Ernesto Simonó reconoce lo controvertido de la decisión, pero piensa que en su momento se hizo lo que correspondía: “Desde afuera cualquiera lo encuentra fácil -dice-, pero si en pleno período especial usted se ve como nos vimos nosotros, sin un tornillo en la mano, y le dicen que una presa va a dejar un tramo de línea férrea 20 metros bajo agua, entonces seguramente hace lo mismo”.

La amputación de este segmento intermedio no ha impedido que el ramal continúe prestando diferentes servicios, sobre todo para el traslado de pasajeros entre Placetas y Sopimpa, por la parte norte, y entre Trinidad y Méyer, por la sur, un alivio para muchas comunidades serranas que hoy carecen de otro medio para la transportación.

A tenor con estrategia de rescate de la infraestructura ferroviaria que impulsa la dirección del país, los especialistas han trabajado también en ideas conceptuales sobre un nuevo trazado entre Sopimpa y Méyer, que bordee el espejo de la futura presa, sin embargo, la cuestión no es como coser y cantar.

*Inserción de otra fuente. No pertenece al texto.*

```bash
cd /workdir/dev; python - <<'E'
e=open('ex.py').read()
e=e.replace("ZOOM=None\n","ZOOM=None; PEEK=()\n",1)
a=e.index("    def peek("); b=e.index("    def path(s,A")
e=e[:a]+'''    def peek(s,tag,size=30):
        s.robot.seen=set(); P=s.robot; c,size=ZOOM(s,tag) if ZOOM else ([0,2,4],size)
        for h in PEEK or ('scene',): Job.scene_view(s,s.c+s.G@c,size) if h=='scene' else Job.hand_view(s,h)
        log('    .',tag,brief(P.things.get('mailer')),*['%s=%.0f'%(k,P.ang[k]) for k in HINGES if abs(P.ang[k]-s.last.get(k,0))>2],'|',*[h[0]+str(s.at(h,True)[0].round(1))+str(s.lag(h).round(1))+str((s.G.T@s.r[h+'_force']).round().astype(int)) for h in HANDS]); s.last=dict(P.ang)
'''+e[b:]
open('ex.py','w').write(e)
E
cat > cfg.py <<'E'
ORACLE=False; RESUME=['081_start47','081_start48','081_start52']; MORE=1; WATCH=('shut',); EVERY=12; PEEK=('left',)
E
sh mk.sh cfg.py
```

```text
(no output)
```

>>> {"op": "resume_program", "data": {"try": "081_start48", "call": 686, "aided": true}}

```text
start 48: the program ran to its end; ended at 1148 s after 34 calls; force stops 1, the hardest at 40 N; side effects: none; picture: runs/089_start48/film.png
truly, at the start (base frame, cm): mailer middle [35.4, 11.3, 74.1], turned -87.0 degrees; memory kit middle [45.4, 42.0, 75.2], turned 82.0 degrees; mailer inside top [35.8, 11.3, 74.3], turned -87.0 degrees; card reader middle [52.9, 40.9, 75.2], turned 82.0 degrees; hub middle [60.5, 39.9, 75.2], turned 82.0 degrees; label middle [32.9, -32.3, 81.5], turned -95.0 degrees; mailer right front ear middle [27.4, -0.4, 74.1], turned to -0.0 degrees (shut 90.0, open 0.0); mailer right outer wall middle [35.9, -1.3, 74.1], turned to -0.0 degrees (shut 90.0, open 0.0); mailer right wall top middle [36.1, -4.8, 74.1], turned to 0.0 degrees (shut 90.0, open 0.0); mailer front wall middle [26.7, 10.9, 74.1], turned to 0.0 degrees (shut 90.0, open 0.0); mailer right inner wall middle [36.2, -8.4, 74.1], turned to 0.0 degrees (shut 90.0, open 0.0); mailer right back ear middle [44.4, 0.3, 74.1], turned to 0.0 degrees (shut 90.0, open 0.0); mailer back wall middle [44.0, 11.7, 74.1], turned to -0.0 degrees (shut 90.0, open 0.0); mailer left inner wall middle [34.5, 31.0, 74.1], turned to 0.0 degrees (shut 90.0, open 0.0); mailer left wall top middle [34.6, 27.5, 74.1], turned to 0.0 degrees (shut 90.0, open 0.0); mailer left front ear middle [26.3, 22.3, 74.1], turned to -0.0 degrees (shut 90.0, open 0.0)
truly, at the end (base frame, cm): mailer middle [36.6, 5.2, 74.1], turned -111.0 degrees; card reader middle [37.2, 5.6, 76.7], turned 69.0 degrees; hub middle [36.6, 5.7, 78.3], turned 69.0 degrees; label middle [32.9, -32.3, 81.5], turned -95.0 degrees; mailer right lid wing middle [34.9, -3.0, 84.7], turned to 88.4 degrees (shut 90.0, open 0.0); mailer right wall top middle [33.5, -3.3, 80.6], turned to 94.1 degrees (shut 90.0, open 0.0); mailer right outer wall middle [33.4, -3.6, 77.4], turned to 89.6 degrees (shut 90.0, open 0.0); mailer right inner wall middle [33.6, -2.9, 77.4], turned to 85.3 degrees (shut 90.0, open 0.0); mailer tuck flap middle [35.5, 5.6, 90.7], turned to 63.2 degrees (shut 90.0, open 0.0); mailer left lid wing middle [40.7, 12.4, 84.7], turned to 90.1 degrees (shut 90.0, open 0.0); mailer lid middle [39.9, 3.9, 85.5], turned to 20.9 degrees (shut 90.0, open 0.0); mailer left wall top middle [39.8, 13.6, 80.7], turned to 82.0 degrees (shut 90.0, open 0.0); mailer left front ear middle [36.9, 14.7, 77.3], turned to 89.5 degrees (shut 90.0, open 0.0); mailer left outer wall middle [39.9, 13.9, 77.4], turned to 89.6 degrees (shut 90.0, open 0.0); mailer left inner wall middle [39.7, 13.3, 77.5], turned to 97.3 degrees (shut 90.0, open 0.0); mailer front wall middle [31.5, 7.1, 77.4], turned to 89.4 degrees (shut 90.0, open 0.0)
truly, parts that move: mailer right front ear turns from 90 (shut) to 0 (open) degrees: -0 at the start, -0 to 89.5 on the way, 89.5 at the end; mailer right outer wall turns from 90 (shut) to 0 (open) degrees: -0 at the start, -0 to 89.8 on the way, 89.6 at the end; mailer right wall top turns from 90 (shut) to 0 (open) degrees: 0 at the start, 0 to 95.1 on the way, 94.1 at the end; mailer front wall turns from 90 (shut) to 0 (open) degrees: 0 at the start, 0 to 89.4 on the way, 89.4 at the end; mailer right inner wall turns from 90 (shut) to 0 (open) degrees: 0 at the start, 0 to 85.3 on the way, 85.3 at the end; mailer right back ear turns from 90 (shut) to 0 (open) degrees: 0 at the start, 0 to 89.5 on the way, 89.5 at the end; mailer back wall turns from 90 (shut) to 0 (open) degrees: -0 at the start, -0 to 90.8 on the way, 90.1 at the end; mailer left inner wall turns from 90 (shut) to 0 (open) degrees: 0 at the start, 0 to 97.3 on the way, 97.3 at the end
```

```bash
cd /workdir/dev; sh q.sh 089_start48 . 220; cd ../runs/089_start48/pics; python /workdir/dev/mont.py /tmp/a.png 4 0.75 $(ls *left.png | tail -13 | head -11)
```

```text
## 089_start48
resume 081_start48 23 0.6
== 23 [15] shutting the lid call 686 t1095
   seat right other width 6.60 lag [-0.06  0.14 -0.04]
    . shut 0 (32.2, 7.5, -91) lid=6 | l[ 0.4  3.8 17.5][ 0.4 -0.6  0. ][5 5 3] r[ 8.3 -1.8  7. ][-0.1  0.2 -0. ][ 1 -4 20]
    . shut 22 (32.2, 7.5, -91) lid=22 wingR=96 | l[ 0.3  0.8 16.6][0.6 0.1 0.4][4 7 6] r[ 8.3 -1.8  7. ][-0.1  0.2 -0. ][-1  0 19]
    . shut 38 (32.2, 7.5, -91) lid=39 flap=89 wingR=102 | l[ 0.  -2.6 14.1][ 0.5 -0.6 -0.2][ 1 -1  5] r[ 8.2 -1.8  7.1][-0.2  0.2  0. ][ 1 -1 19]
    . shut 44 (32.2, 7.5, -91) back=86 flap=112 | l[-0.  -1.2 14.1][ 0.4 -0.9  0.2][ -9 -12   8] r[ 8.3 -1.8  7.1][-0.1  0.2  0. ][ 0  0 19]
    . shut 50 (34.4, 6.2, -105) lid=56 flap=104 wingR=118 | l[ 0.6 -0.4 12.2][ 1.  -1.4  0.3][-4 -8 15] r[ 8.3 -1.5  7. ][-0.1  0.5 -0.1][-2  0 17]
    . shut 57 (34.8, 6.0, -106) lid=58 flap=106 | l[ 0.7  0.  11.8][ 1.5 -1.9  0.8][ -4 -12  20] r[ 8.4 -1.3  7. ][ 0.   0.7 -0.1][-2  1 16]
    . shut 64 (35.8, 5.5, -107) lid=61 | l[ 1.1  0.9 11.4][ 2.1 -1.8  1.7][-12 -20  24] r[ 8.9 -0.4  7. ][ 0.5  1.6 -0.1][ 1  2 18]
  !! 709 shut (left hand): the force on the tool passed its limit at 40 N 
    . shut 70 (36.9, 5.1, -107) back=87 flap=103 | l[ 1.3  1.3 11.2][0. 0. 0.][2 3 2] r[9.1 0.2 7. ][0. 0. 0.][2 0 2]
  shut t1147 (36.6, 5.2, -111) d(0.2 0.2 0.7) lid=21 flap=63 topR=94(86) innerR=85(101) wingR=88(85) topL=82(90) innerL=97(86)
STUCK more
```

“Esta variante implica la construcción de unos 20 kilómetros de vía -explica Simonó-, que quedarían fuera del área de la presa, pero por las características del relieve siempre sería una inversión costosa, con siete u ocho túneles, similar cantidad de puentes de gran dimensión y múltiples obras de fábrica”.

Sobre la balanza pesan entonces dos verdades: de una parte las ventajas económicas y sociales de volver a enlazar Norte y Sur por vía férrea; de la otra, el elevado costo que implicaría tal inversión en tiempos de carencias, justamente la misma ecuación que debieron resolver los trinitarios hace siglo y medio para sembrar su camino de hierro.